3.5. Limitations in Formal Description Techniques
Formal description techniques (_FDT_, such as ABNF) are usually
designed to document a single specific artifact, not its evolution or
its embedding into another artifact. This can lead to wholesale
imports of FDT material, without indication whether just the FDT was
imported or whether the importing document is intended to evolve with
the donor document. See Section 6.1 and Section 6.3 for additional
illustration of this reason.
4. Perils of restatements
The danger of restatements is that they might not be exactly
expressing the same normative statement that the cited document
makes.
One form of this is the _incomplete_ restatement.

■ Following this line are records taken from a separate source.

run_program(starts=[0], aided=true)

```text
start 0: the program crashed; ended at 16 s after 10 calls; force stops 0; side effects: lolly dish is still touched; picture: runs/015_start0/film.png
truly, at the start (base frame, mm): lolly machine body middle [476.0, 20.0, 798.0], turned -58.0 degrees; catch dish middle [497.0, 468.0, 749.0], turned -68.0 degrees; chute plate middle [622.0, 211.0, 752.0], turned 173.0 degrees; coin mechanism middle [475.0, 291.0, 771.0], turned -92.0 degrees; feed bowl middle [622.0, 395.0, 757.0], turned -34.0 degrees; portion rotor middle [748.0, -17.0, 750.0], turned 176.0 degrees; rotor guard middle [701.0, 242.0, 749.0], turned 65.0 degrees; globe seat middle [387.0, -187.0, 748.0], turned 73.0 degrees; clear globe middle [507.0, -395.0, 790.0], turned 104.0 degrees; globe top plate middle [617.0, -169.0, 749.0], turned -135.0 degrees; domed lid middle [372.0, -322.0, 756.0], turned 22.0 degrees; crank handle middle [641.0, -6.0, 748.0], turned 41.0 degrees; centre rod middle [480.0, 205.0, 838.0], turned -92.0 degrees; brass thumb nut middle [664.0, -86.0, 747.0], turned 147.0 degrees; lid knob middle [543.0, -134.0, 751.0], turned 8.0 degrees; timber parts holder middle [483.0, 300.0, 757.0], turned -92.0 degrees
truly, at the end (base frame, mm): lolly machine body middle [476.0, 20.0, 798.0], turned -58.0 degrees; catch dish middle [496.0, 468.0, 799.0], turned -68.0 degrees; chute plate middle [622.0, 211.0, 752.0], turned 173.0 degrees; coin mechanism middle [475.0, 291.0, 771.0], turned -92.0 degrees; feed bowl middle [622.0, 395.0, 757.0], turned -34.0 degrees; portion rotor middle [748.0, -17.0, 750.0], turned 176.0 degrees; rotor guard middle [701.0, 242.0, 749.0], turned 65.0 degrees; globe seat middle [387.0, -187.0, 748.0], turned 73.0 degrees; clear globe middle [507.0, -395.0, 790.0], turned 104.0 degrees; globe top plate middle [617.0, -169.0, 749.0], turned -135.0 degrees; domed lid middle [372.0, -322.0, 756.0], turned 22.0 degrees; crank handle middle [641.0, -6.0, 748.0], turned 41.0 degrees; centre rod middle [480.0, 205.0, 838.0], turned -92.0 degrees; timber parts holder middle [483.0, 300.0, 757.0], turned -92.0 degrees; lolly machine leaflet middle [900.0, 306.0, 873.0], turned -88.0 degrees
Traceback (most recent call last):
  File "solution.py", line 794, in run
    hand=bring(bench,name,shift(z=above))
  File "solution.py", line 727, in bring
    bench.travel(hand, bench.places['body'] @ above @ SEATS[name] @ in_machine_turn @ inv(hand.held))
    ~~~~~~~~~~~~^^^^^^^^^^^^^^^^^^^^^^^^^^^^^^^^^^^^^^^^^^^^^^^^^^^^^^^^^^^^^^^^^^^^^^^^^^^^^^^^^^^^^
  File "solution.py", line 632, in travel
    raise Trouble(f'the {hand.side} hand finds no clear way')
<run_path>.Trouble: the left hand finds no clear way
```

Abridged copies of a normative statement from the cited document
often leave open whether the abridgment is intentional: Is the
referencing document only importing some of the requirements of the
cited document? In the worst case, the restatement may appear to be
_forking an ecosystem_, i.e., an implementation of the cited document
cannot be used because it makes additional constraints that are not
meant to be included in the referencing document. (This peril of
course is also present with _intentional_ changes to the normative
statements in a cited document, but is likely to receive much more
attention during review.)
Section 6.5 presents an example for the situation where a reader
might infer behavior based on the common law statute interpretation
rule:
_"Expressio unius est exclusio alterius"_
which states that the reader is to presume that expressly referencing
one matter implies that other similar matters are intentionally not
mentioned and therefore are excluded. This is particularly
problematic with abridged statements, where this rule may be invoked
by the reader without an author being aware of it.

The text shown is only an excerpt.